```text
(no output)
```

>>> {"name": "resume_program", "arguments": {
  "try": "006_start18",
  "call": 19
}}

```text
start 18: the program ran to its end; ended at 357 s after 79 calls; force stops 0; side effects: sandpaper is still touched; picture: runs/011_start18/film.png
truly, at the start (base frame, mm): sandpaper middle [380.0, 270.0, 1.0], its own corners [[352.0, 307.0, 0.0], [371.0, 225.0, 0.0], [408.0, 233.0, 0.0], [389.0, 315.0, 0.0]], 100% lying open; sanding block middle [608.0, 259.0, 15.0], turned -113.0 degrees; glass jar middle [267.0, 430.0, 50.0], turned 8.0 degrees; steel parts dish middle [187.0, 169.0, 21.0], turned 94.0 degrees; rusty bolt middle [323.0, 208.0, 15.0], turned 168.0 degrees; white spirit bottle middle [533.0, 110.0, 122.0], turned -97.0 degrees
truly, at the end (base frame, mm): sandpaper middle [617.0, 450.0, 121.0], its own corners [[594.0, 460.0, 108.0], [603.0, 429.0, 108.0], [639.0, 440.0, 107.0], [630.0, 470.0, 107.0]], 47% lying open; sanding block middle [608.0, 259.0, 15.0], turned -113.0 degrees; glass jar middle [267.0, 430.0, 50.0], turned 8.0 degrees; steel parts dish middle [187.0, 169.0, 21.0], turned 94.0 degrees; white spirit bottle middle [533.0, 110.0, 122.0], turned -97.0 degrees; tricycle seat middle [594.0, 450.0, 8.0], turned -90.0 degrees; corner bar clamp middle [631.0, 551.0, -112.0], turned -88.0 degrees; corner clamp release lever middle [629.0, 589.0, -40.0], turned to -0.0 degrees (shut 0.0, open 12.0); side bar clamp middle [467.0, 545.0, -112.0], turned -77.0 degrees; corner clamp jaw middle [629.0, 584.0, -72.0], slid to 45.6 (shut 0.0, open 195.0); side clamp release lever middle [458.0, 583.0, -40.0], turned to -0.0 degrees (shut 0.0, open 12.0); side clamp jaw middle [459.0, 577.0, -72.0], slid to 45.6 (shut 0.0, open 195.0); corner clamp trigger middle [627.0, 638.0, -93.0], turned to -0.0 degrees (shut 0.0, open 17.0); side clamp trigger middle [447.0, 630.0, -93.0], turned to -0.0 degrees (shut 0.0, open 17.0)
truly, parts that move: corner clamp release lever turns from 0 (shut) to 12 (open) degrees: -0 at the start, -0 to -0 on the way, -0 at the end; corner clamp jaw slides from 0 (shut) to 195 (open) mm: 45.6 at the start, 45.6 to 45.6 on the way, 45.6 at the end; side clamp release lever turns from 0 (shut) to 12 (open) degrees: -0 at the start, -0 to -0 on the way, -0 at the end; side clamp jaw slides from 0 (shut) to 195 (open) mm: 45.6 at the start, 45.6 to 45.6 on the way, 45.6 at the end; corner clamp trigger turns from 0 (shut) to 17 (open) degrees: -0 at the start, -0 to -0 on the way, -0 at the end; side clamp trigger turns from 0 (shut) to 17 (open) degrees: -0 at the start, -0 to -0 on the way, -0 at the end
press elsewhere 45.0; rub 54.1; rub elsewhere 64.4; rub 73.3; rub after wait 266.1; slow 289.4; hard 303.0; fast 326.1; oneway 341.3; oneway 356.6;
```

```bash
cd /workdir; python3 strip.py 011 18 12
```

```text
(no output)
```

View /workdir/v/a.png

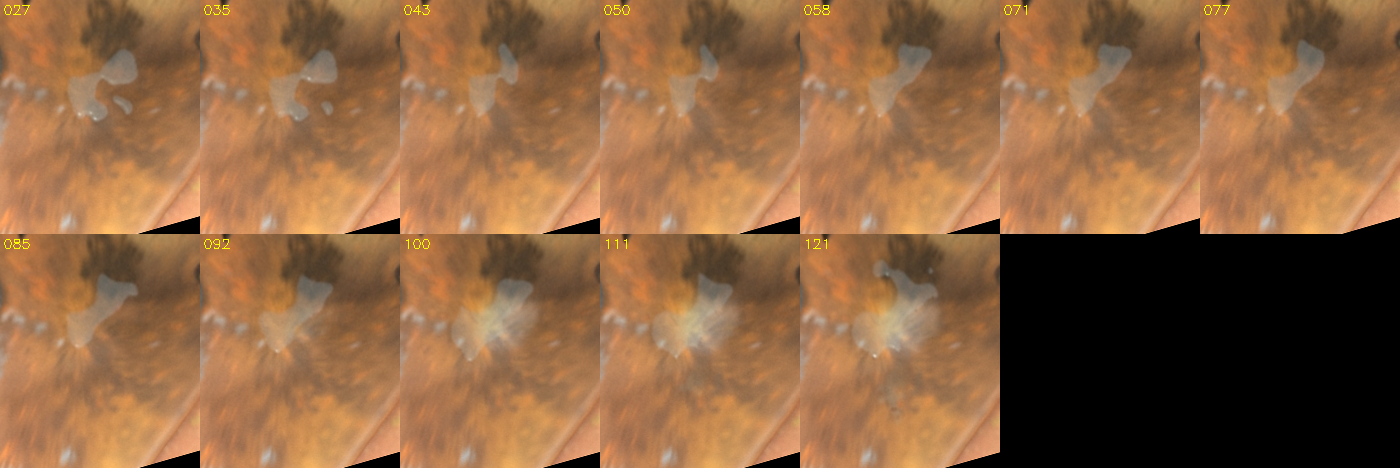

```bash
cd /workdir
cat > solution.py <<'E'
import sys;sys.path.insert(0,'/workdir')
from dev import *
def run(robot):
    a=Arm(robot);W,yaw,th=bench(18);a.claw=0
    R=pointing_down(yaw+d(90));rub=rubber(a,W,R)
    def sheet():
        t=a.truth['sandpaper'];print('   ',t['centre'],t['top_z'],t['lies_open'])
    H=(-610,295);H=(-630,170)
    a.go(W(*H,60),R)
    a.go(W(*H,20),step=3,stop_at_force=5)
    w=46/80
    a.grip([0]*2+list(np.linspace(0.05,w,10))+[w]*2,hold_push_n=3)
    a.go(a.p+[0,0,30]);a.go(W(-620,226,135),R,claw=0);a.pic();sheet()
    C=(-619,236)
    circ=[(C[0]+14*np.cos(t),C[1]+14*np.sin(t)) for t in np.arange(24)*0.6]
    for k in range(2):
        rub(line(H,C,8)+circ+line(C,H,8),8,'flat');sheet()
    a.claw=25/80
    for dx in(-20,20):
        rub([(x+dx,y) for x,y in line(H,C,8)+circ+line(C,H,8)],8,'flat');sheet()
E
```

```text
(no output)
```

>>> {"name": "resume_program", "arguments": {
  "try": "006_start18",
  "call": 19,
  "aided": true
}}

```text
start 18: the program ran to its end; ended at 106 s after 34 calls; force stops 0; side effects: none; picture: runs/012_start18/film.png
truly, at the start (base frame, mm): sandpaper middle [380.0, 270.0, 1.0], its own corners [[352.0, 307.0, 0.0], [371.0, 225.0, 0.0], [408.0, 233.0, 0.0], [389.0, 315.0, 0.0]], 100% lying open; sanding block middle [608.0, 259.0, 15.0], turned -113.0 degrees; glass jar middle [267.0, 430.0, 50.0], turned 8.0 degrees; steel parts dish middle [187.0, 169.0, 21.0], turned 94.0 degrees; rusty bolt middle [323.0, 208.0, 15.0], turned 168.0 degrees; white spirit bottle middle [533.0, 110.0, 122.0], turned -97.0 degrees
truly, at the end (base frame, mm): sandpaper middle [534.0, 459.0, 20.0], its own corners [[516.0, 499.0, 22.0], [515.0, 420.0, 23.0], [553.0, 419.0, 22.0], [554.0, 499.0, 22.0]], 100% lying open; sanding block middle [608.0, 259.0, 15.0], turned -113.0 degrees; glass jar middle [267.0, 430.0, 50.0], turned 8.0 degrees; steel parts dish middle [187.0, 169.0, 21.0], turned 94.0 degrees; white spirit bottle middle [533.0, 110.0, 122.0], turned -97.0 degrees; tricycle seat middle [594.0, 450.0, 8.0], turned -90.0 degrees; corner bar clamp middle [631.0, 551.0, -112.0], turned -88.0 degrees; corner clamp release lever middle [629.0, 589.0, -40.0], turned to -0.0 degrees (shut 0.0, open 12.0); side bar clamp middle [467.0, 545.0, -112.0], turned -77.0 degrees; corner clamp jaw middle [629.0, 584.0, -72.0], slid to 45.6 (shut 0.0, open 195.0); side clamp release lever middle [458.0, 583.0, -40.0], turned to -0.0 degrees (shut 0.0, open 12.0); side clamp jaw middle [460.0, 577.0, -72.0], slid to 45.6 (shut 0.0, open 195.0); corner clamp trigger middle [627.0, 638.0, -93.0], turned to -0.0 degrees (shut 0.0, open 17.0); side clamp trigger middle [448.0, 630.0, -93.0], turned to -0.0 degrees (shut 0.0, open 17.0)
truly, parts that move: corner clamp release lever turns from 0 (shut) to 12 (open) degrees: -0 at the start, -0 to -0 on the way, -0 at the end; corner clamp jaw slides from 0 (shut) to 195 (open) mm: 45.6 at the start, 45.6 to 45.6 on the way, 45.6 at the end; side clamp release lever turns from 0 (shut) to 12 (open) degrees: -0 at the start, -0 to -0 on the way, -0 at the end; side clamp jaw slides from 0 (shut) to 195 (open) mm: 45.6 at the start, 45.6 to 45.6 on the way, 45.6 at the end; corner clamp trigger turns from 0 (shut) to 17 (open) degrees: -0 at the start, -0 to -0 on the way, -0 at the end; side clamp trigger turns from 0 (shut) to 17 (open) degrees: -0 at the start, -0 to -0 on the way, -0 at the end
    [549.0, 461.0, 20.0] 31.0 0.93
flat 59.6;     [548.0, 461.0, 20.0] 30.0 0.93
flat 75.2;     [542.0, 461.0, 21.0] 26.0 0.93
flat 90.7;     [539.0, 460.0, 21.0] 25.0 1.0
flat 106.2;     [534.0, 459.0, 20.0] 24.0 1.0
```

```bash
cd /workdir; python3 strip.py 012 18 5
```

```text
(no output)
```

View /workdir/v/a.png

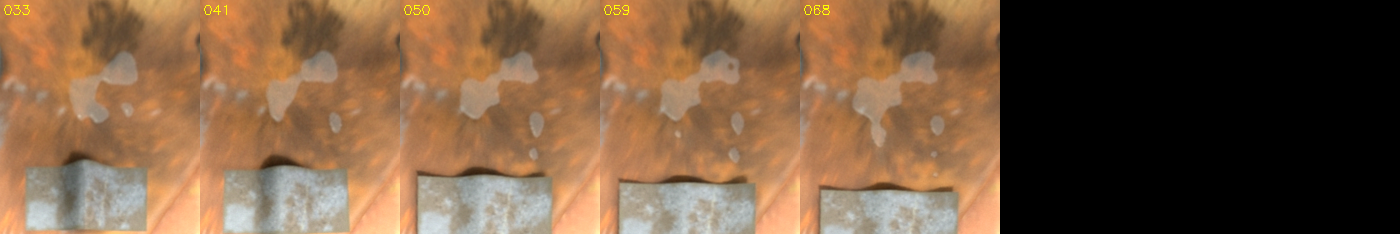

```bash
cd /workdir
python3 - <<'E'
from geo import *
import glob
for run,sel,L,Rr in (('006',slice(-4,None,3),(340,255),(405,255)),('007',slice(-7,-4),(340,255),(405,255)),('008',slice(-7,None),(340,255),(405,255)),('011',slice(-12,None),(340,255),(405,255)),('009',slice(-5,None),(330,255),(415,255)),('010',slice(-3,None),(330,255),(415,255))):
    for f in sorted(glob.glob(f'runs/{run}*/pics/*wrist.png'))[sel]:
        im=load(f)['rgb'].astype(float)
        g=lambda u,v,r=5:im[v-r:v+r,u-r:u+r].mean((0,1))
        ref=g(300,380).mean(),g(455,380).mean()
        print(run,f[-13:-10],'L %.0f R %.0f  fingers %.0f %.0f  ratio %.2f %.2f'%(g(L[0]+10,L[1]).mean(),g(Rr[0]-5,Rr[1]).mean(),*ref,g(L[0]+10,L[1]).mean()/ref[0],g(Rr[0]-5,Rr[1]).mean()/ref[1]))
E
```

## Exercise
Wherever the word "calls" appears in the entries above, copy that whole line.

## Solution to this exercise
start 18: the program ran to its end; ended at 357 s after 79 calls; force stops 0; side effects: sandpaper is still touched; picture: runs/011_start18/film.png
start 18: the program ran to its end; ended at 106 s after 34 calls; force stops 0; side effects: none; picture: runs/012_start18/film.png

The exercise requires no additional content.